Roadrunner's accomplishment marks the first time that BlueGene, which runs at 478 teraflops, hasn't held the highest position in the Top 500 supercomputer list since November 2004, according to Jack Dongarra, a co-creator of the Top 500 list.

Roadrunner uses 3.9 megawatts of power, which Grice noted is enough to power 39,000 100-watt light bulbs. It has 6,948 dual-core Opterons on IBM LS21 Blades, as well as 12,960 Cell processors on IBM QS22 blades. The machine, which has 80 terabytes of memory, has 296 IBM BladeCenter H racks. It takes up 6,000 square feet, uses 57 miles of fiber optic cable and weighs in at 500,000 pounds.

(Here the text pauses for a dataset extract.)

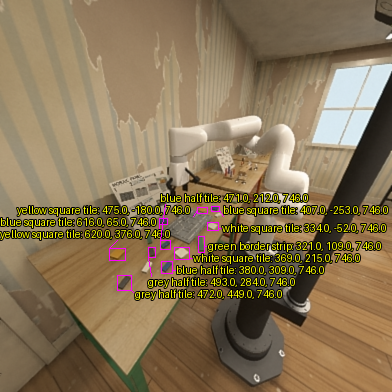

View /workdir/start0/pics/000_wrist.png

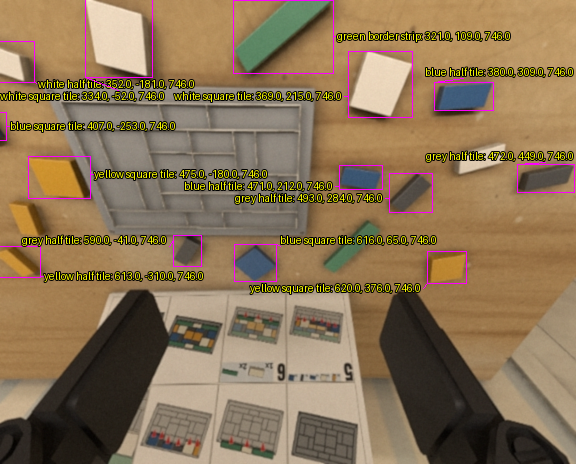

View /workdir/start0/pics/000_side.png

The new IBM supercomputer is the second incarnation of Roadrunner. The original Roadrunner, a cluster machine that can hit 70 teraflops, is in use at the Los Alamos lab. The older Linux-based system runs AMD Opteron chips.

This new version of Roadrunner also runs Linux and gets its hefty power boost by adding the Cell chips, originally designed jointly by IBM, Toshiba and Sony for the latter's PlayStation 3 game console, to the Opteron base. The hybrid supercomputer will use the Cell chips for massive calculations.